Relevant input data for crack feature segmentation with deep learning on SEM imagery and topography data

Fractography plays a critical role in failure analysis of engineering components and has a considerable importance for safety investigations. Usually, the interpretation of fracture surfaces is done by experts with the help of literature and experimental data, that requires a lot of experience. The use of deep learning (DL) with neural networks in failure analysis becomes more and more relevant with the rapidly developing possibilities. Especially, the modern network architectures can assist fractographers in determining various fracture features on SEM images of the fracture surfaces. The basis for the best possible evaluation is the understanding of the influence of the input data used for training deep neural networks (DNN).
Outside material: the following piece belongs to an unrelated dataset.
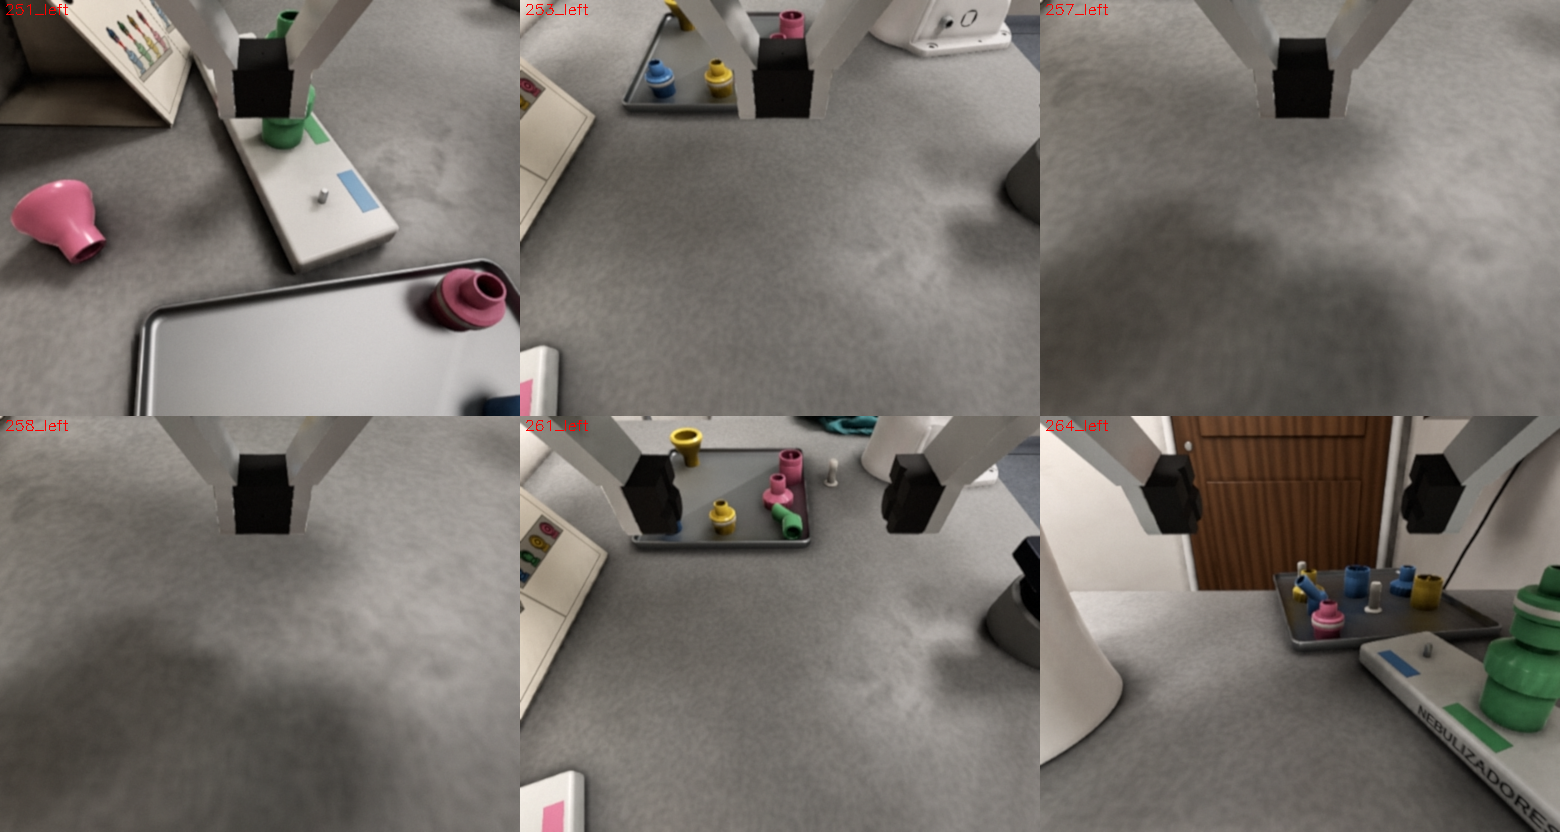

Therefore, this study discusses the influence of the selection of the input data used for the prediction quality of these networks in order to take this into account for future data acquisition. Specimens of various metallic materials were subjected to fatigue cracking experiment under laboratory conditions. The fractured surfaces were then imaged using various modes or detectors (such as SE, BSE and topography) in SEM, and those captured images were used to create a training data set. The relevance of the individual data for the quality of the prediction is determined by a specific combination of the different detector data. For the training, the well-established architecture of a UNet-ResNet34 with a fixed set of hyperparameters is used. It has been found in this present study that the combination of all input data significantly increases the prediction accuracy, whereby even the combination of SE and BSE data provides considerable advantages over the exclusive use of SE images.